WZJY
- Mount Pleasant, South Carolina; United States;
- Broadcast area: Charleston, South Carolina
- Frequency: 1480 kHz
- Branding: Kaliente 95.5

Programming
- Format: Spanish tropical

Ownership
- Owner: Norberto Sanchez; (Norsan Communications and Management, Inc.);
- Sister stations: WAZS

Technical information
- Licensing authority: FCC
- Facility ID: 47150
- Class: D
- Power: 880 watts day 44 watts night
- Transmitter coordinates: 32°49′34″N 79°49′53″W﻿ / ﻿32.82611°N 79.83139°W
- Translator: 95.5 W238CO (Charleston)

Links
- Public license information: Public file; LMS;
- Website: WZJY Online

= WZJY =

WZJY (1480 AM) is a radio station broadcasting a Spanish tropical format. Licensed to Mount Pleasant, South Carolina, United States, it serves the Charleston, South Carolina area. The station is currently owned by Norberto Sanchez, through licensee Norsan Communications and Management, Inc.

==History==
At one time WZJY was "Integrity 1480" with a Christian radio format.

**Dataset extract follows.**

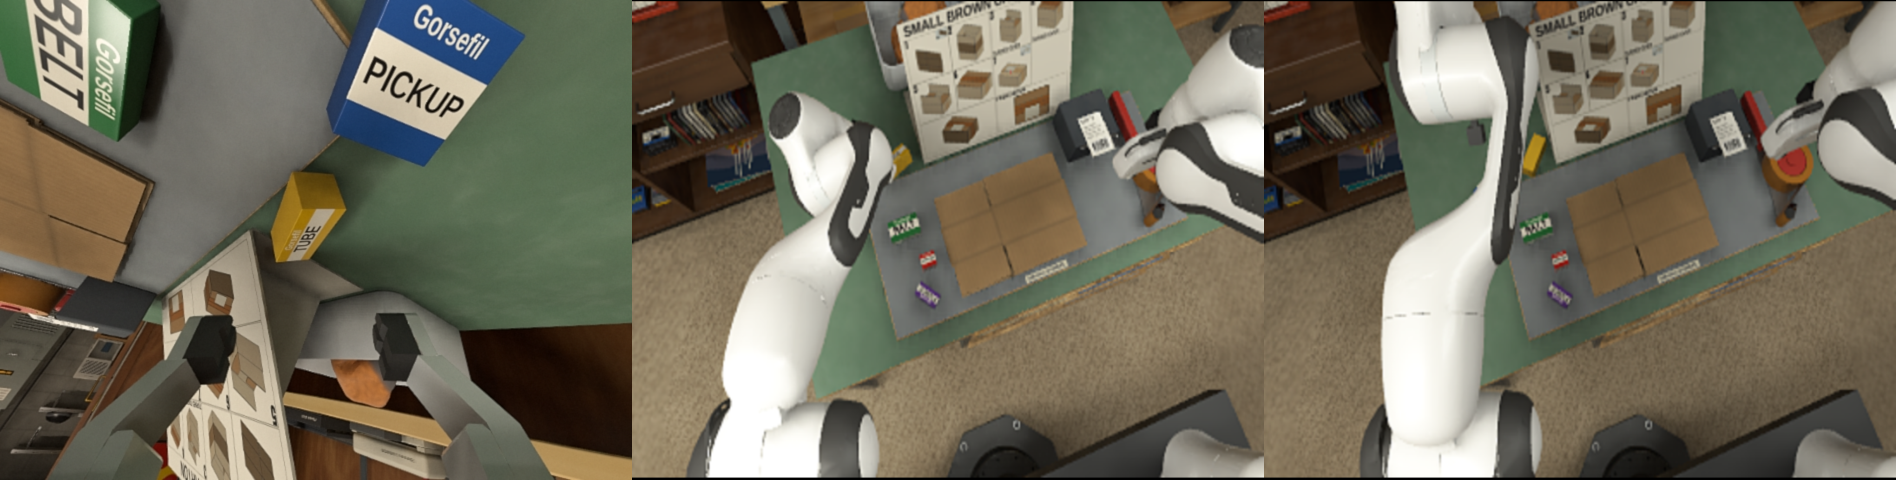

Before its most recent change, WZJY was "WZJY TALK", 24 hours per day giving information to the African American community. The line up included The David Mack Show, Jesse Lee Peterson, 2 Live Stews, Alfrea Deas Mikells, The Bev Smith Show and David Stein. The weekend line up included The House Divided, The Group Room, Saturday Magazine with Sam Dennis, Inspirations Across America and more. On Weekends and late nights on weekdays WZJY played classic R&B.